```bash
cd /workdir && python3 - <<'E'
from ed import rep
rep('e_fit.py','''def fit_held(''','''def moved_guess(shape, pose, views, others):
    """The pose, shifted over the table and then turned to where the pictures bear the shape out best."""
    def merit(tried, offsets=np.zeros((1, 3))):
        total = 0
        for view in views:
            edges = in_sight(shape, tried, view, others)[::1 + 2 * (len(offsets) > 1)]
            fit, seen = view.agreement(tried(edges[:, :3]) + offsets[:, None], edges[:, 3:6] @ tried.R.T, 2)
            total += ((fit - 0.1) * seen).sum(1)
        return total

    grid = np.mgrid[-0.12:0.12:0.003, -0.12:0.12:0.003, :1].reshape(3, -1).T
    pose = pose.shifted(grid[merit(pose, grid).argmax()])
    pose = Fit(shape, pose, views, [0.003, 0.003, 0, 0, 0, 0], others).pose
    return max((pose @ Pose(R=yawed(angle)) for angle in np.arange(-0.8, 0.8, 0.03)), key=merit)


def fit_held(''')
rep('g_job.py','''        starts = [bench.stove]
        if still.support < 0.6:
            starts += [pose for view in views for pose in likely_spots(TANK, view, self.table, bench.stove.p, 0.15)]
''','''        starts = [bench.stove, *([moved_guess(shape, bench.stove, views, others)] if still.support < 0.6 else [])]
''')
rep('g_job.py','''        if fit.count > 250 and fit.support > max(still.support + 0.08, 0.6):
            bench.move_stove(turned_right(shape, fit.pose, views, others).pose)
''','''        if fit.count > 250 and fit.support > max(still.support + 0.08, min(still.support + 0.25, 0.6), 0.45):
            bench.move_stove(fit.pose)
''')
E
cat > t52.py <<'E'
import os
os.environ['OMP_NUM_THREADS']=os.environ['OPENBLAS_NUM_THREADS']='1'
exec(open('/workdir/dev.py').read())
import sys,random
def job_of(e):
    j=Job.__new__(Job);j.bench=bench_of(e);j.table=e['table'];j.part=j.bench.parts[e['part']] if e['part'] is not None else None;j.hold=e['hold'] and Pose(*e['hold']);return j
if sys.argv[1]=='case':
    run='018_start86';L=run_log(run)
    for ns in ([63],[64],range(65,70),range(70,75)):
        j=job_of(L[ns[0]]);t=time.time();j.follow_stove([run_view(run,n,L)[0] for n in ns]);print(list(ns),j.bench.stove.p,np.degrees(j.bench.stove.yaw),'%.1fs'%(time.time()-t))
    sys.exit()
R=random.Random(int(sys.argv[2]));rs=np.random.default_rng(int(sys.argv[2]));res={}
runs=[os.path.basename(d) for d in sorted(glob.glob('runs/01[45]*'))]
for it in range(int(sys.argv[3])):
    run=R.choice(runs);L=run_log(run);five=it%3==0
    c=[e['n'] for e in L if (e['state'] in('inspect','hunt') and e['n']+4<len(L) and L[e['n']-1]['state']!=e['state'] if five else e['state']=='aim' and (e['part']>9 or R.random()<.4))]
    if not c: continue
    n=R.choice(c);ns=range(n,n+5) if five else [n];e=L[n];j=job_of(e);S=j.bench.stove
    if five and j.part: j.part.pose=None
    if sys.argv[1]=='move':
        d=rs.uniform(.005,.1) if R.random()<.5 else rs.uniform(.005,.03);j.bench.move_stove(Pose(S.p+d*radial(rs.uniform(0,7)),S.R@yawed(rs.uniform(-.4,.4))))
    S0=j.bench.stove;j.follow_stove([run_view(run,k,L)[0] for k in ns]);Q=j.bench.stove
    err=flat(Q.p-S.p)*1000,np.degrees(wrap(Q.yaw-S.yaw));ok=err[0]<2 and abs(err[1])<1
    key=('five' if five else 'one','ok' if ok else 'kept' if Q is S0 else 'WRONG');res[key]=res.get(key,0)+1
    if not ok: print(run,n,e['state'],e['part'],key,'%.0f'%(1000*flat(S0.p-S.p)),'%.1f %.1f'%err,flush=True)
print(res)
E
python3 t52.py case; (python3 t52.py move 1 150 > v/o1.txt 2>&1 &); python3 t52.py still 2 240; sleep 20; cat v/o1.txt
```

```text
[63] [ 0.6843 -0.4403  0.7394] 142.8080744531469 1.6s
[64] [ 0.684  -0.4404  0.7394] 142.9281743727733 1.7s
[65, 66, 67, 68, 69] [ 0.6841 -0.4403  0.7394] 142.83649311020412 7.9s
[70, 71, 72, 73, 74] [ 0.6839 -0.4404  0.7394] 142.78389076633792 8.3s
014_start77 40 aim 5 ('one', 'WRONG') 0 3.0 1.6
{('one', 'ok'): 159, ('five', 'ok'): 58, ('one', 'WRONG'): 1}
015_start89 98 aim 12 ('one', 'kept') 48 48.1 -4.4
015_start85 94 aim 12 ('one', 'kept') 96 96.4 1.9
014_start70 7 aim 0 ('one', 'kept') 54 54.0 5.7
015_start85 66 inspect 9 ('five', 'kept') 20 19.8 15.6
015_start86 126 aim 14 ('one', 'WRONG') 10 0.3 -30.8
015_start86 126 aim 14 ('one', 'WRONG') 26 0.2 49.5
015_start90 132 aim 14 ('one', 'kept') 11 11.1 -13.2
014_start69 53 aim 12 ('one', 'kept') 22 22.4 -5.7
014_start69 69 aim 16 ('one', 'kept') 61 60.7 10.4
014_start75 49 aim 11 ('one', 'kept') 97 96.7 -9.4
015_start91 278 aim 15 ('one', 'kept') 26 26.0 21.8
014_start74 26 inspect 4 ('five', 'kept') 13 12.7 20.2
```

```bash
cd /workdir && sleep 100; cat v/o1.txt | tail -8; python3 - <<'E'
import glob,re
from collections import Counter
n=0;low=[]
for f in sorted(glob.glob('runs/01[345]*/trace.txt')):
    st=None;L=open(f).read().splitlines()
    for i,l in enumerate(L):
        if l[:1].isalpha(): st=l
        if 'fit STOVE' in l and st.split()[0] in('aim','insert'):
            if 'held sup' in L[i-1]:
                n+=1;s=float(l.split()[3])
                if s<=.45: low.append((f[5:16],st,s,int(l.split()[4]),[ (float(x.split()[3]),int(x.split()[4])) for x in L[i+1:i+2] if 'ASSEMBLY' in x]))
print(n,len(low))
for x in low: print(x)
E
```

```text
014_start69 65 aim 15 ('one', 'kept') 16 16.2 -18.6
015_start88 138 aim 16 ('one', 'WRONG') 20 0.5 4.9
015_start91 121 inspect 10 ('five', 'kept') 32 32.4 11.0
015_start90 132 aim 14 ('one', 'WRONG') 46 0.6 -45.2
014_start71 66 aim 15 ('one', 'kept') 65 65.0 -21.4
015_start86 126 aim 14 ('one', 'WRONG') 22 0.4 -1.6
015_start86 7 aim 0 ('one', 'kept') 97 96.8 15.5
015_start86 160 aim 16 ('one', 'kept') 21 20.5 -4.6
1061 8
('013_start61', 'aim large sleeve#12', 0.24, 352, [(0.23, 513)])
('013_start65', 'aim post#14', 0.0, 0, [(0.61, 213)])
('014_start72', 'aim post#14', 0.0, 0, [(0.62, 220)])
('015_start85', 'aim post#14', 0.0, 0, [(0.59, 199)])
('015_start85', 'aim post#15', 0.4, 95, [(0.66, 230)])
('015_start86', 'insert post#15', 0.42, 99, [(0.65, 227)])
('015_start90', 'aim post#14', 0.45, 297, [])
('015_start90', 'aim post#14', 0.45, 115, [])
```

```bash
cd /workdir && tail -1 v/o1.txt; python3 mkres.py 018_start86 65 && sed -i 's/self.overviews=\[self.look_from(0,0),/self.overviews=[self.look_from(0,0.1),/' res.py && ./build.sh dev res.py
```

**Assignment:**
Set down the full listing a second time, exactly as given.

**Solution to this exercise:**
```bash
cd /workdir && python3 - <<'E'
from ed import rep
rep('e_fit.py','''def fit_held(''','''def moved_guess(shape, pose, views, others):
    """The pose, shifted over the table and then turned to where the pictures bear the shape out best."""
    def merit(tried, offsets=np.zeros((1, 3))):
        total = 0
        for view in views:
            edges = in_sight(shape, tried, view, others)[::1 + 2 * (len(offsets) > 1)]
            fit, seen = view.agreement(tried(edges[:, :3]) + offsets[:, None], edges[:, 3:6] @ tried.R.T, 2)
            total += ((fit - 0.1) * seen).sum(1)
        return total

    grid = np.mgrid[-0.12:0.12:0.003, -0.12:0.12:0.003, :1].reshape(3, -1).T
    pose = pose.shifted(grid[merit(pose, grid).argmax()])
    pose = Fit(shape, pose, views, [0.003, 0.003, 0, 0, 0, 0], others).pose
    return max((pose @ Pose(R=yawed(angle)) for angle in np.arange(-0.8, 0.8, 0.03)), key=merit)


def fit_held(''')
rep('g_job.py','''        starts = [bench.stove]
        if still.support < 0.6:
            starts += [pose for view in views for pose in likely_spots(TANK, view, self.table, bench.stove.p, 0.15)]
''','''        starts = [bench.stove, *([moved_guess(shape, bench.stove, views, others)] if still.support < 0.6 else [])]
''')
rep('g_job.py','''        if fit.count > 250 and fit.support > max(still.support + 0.08, 0.6):
            bench.move_stove(turned_right(shape, fit.pose, views, others).pose)
''','''        if fit.count > 250 and fit.support > max(still.support + 0.08, min(still.support + 0.25, 0.6), 0.45):
            bench.move_stove(fit.pose)
''')
E
cat > t52.py <<'E'
import os
os.environ['OMP_NUM_THREADS']=os.environ['OPENBLAS_NUM_THREADS']='1'
exec(open('/workdir/dev.py').read())
import sys,random
def job_of(e):
    j=Job.__new__(Job);j.bench=bench_of(e);j.table=e['table'];j.part=j.bench.parts[e['part']] if e['part'] is not None else None;j.hold=e['hold'] and Pose(*e['hold']);return j
if sys.argv[1]=='case':
    run='018_start86';L=run_log(run)
    for ns in ([63],[64],range(65,70),range(70,75)):
        j=job_of(L[ns[0]]);t=time.time();j.follow_stove([run_view(run,n,L)[0] for n in ns]);print(list(ns),j.bench.stove.p,np.degrees(j.bench.stove.yaw),'%.1fs'%(time.time()-t))
    sys.exit()
R=random.Random(int(sys.argv[2]));rs=np.random.default_rng(int(sys.argv[2]));res={}
runs=[os.path.basename(d) for d in sorted(glob.glob('runs/01[45]*'))]
for it in range(int(sys.argv[3])):
    run=R.choice(runs);L=run_log(run);five=it%3==0
    c=[e['n'] for e in L if (e['state'] in('inspect','hunt') and e['n']+4<len(L) and L[e['n']-1]['state']!=e['state'] if five else e['state']=='aim' and (e['part']>9 or R.random()<.4))]
    if not c: continue
    n=R.choice(c);ns=range(n,n+5) if five else [n];e=L[n];j=job_of(e);S=j.bench.stove
    if five and j.part: j.part.pose=None
    if sys.argv[1]=='move':
        d=rs.uniform(.005,.1) if R.random()<.5 else rs.uniform(.005,.03);j.bench.move_stove(Pose(S.p+d*radial(rs.uniform(0,7)),S.R@yawed(rs.uniform(-.4,.4))))
    S0=j.bench.stove;j.follow_stove([run_view(run,k,L)[0] for k in ns]);Q=j.bench.stove
    err=flat(Q.p-S.p)*1000,np.degrees(wrap(Q.yaw-S.yaw));ok=err[0]<2 and abs(err[1])<1
    key=('five' if five else 'one','ok' if ok else 'kept' if Q is S0 else 'WRONG');res[key]=res.get(key,0)+1
    if not ok: print(run,n,e['state'],e['part'],key,'%.0f'%(1000*flat(S0.p-S.p)),'%.1f %.1f'%err,flush=True)
print(res)
E
python3 t52.py case; (python3 t52.py move 1 150 > v/o1.txt 2>&1 &); python3 t52.py still 2 240; sleep 20; cat v/o1.txt
```

```text
[63] [ 0.6843 -0.4403  0.7394] 142.8080744531469 1.6s
[64] [ 0.684  -0.4404  0.7394] 142.9281743727733 1.7s
[65, 66, 67, 68, 69] [ 0.6841 -0.4403  0.7394] 142.83649311020412 7.9s
[70, 71, 72, 73, 74] [ 0.6839 -0.4404  0.7394] 142.78389076633792 8.3s
014_start77 40 aim 5 ('one', 'WRONG') 0 3.0 1.6
{('one', 'ok'): 159, ('five', 'ok'): 58, ('one', 'WRONG'): 1}
015_start89 98 aim 12 ('one', 'kept') 48 48.1 -4.4
015_start85 94 aim 12 ('one', 'kept') 96 96.4 1.9
014_start70 7 aim 0 ('one', 'kept') 54 54.0 5.7
015_start85 66 inspect 9 ('five', 'kept') 20 19.8 15.6
015_start86 126 aim 14 ('one', 'WRONG') 10 0.3 -30.8
015_start86 126 aim 14 ('one', 'WRONG') 26 0.2 49.5
015_start90 132 aim 14 ('one', 'kept') 11 11.1 -13.2
014_start69 53 aim 12 ('one', 'kept') 22 22.4 -5.7
014_start69 69 aim 16 ('one', 'kept') 61 60.7 10.4
014_start75 49 aim 11 ('one', 'kept') 97 96.7 -9.4
015_start91 278 aim 15 ('one', 'kept') 26 26.0 21.8
014_start74 26 inspect 4 ('five', 'kept') 13 12.7 20.2
```

```bash
cd /workdir && sleep 100; cat v/o1.txt | tail -8; python3 - <<'E'
import glob,re
from collections import Counter
n=0;low=[]
for f in sorted(glob.glob('runs/01[345]*/trace.txt')):
    st=None;L=open(f).read().splitlines()
    for i,l in enumerate(L):
        if l[:1].isalpha(): st=l
        if 'fit STOVE' in l and st.split()[0] in('aim','insert'):
            if 'held sup' in L[i-1]:
                n+=1;s=float(l.split()[3])
                if s<=.45: low.append((f[5:16],st,s,int(l.split()[4]),[ (float(x.split()[3]),int(x.split()[4])) for x in L[i+1:i+2] if 'ASSEMBLY' in x]))
print(n,len(low))
for x in low: print(x)
E
```

```text
014_start69 65 aim 15 ('one', 'kept') 16 16.2 -18.6
015_start88 138 aim 16 ('one', 'WRONG') 20 0.5 4.9
015_start91 121 inspect 10 ('five', 'kept') 32 32.4 11.0
015_start90 132 aim 14 ('one', 'WRONG') 46 0.6 -45.2
014_start71 66 aim 15 ('one', 'kept') 65 65.0 -21.4
015_start86 126 aim 14 ('one', 'WRONG') 22 0.4 -1.6
015_start86 7 aim 0 ('one', 'kept') 97 96.8 15.5
015_start86 160 aim 16 ('one', 'kept') 21 20.5 -4.6
1061 8
('013_start61', 'aim large sleeve#12', 0.24, 352, [(0.23, 513)])
('013_start65', 'aim post#14', 0.0, 0, [(0.61, 213)])
('014_start72', 'aim post#14', 0.0, 0, [(0.62, 220)])
('015_start85', 'aim post#14', 0.0, 0, [(0.59, 199)])
('015_start85', 'aim post#15', 0.4, 95, [(0.66, 230)])
('015_start86', 'insert post#15', 0.42, 99, [(0.65, 227)])
('015_start90', 'aim post#14', 0.45, 297, [])
('015_start90', 'aim post#14', 0.45, 115, [])
```

```bash
cd /workdir && tail -1 v/o1.txt; python3 mkres.py 018_start86 65 && sed -i 's/self.overviews=\[self.look_from(0,0),/self.overviews=[self.look_from(0,0.1),/' res.py && ./build.sh dev res.py
```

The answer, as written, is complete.